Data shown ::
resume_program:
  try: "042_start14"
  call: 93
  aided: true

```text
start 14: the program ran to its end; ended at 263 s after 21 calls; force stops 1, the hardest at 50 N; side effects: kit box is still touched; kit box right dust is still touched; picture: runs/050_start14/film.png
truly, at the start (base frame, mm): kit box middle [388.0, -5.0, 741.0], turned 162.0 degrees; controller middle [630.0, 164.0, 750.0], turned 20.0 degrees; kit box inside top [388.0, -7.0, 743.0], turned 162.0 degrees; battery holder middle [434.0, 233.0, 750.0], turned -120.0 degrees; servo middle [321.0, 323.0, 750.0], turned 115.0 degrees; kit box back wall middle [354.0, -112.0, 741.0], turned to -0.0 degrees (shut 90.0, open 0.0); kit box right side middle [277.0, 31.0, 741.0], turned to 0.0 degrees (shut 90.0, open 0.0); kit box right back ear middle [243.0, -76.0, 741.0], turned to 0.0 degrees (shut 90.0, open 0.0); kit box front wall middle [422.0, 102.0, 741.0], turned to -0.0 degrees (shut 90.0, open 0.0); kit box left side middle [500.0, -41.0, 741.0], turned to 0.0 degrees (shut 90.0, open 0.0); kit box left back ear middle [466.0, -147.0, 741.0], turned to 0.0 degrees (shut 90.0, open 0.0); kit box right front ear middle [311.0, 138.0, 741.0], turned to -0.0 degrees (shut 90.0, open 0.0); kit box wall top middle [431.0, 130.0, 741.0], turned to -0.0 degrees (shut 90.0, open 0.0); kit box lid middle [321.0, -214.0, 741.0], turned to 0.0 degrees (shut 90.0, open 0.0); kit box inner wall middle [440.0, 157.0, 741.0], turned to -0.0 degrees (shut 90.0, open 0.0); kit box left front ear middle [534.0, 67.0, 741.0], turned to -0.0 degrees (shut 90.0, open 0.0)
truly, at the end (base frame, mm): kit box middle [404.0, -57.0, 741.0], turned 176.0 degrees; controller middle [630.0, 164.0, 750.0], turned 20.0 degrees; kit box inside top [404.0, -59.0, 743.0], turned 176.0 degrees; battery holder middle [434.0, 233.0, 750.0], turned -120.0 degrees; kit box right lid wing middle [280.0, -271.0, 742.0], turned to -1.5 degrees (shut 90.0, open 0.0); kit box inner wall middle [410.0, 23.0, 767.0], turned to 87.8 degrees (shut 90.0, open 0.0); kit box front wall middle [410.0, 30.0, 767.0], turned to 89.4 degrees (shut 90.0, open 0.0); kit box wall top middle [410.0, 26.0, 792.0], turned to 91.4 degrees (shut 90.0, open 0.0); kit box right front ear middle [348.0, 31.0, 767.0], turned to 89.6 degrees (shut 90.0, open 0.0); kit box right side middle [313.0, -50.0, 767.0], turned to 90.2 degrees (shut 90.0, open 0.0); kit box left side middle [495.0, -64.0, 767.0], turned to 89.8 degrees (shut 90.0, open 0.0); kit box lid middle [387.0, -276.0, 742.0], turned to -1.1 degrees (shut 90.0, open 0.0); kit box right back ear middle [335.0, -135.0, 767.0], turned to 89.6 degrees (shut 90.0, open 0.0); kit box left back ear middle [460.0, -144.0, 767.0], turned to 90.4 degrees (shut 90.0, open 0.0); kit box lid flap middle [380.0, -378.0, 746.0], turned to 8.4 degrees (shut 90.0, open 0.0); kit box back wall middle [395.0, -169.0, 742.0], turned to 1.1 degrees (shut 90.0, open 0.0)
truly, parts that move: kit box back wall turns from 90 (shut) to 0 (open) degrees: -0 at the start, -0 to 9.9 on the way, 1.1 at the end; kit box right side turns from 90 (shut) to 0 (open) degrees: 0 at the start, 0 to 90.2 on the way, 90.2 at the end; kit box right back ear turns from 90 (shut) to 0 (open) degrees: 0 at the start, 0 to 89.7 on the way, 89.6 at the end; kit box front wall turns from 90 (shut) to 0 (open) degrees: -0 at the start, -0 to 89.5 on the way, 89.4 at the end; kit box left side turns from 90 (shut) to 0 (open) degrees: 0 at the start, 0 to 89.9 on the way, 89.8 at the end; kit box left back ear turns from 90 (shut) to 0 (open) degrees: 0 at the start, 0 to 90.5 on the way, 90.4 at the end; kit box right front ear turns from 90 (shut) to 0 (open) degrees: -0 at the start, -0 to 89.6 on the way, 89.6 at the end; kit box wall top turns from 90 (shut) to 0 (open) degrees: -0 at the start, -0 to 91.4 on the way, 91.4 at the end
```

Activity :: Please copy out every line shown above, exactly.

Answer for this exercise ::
resume_program:
  try: "042_start14"
  call: 93
  aided: true

```text
start 14: the program ran to its end; ended at 263 s after 21 calls; force stops 1, the hardest at 50 N; side effects: kit box is still touched; kit box right dust is still touched; picture: runs/050_start14/film.png
truly, at the start (base frame, mm): kit box middle [388.0, -5.0, 741.0], turned 162.0 degrees; controller middle [630.0, 164.0, 750.0], turned 20.0 degrees; kit box inside top [388.0, -7.0, 743.0], turned 162.0 degrees; battery holder middle [434.0, 233.0, 750.0], turned -120.0 degrees; servo middle [321.0, 323.0, 750.0], turned 115.0 degrees; kit box back wall middle [354.0, -112.0, 741.0], turned to -0.0 degrees (shut 90.0, open 0.0); kit box right side middle [277.0, 31.0, 741.0], turned to 0.0 degrees (shut 90.0, open 0.0); kit box right back ear middle [243.0, -76.0, 741.0], turned to 0.0 degrees (shut 90.0, open 0.0); kit box front wall middle [422.0, 102.0, 741.0], turned to -0.0 degrees (shut 90.0, open 0.0); kit box left side middle [500.0, -41.0, 741.0], turned to 0.0 degrees (shut 90.0, open 0.0); kit box left back ear middle [466.0, -147.0, 741.0], turned to 0.0 degrees (shut 90.0, open 0.0); kit box right front ear middle [311.0, 138.0, 741.0], turned to -0.0 degrees (shut 90.0, open 0.0); kit box wall top middle [431.0, 130.0, 741.0], turned to -0.0 degrees (shut 90.0, open 0.0); kit box lid middle [321.0, -214.0, 741.0], turned to 0.0 degrees (shut 90.0, open 0.0); kit box inner wall middle [440.0, 157.0, 741.0], turned to -0.0 degrees (shut 90.0, open 0.0); kit box left front ear middle [534.0, 67.0, 741.0], turned to -0.0 degrees (shut 90.0, open 0.0)
truly, at the end (base frame, mm): kit box middle [404.0, -57.0, 741.0], turned 176.0 degrees; controller middle [630.0, 164.0, 750.0], turned 20.0 degrees; kit box inside top [404.0, -59.0, 743.0], turned 176.0 degrees; battery holder middle [434.0, 233.0, 750.0], turned -120.0 degrees; kit box right lid wing middle [280.0, -271.0, 742.0], turned to -1.5 degrees (shut 90.0, open 0.0); kit box inner wall middle [410.0, 23.0, 767.0], turned to 87.8 degrees (shut 90.0, open 0.0); kit box front wall middle [410.0, 30.0, 767.0], turned to 89.4 degrees (shut 90.0, open 0.0); kit box wall top middle [410.0, 26.0, 792.0], turned to 91.4 degrees (shut 90.0, open 0.0); kit box right front ear middle [348.0, 31.0, 767.0], turned to 89.6 degrees (shut 90.0, open 0.0); kit box right side middle [313.0, -50.0, 767.0], turned to 90.2 degrees (shut 90.0, open 0.0); kit box left side middle [495.0, -64.0, 767.0], turned to 89.8 degrees (shut 90.0, open 0.0); kit box lid middle [387.0, -276.0, 742.0], turned to -1.1 degrees (shut 90.0, open 0.0); kit box right back ear middle [335.0, -135.0, 767.0], turned to 89.6 degrees (shut 90.0, open 0.0); kit box left back ear middle [460.0, -144.0, 767.0], turned to 90.4 degrees (shut 90.0, open 0.0); kit box lid flap middle [380.0, -378.0, 746.0], turned to 8.4 degrees (shut 90.0, open 0.0); kit box back wall middle [395.0, -169.0, 742.0], turned to 1.1 degrees (shut 90.0, open 0.0)
truly, parts that move: kit box back wall turns from 90 (shut) to 0 (open) degrees: -0 at the start, -0 to 9.9 on the way, 1.1 at the end; kit box right side turns from 90 (shut) to 0 (open) degrees: 0 at the start, 0 to 90.2 on the way, 90.2 at the end; kit box right back ear turns from 90 (shut) to 0 (open) degrees: 0 at the start, 0 to 89.7 on the way, 89.6 at the end; kit box front wall turns from 90 (shut) to 0 (open) degrees: -0 at the start, -0 to 89.5 on the way, 89.4 at the end; kit box left side turns from 90 (shut) to 0 (open) degrees: 0 at the start, 0 to 89.9 on the way, 89.8 at the end; kit box left back ear turns from 90 (shut) to 0 (open) degrees: 0 at the start, 0 to 90.5 on the way, 90.4 at the end; kit box right front ear turns from 90 (shut) to 0 (open) degrees: -0 at the start, -0 to 89.6 on the way, 89.6 at the end; kit box wall top turns from 90 (shut) to 0 (open) degrees: -0 at the start, -0 to 91.4 on the way, 91.4 at the end
```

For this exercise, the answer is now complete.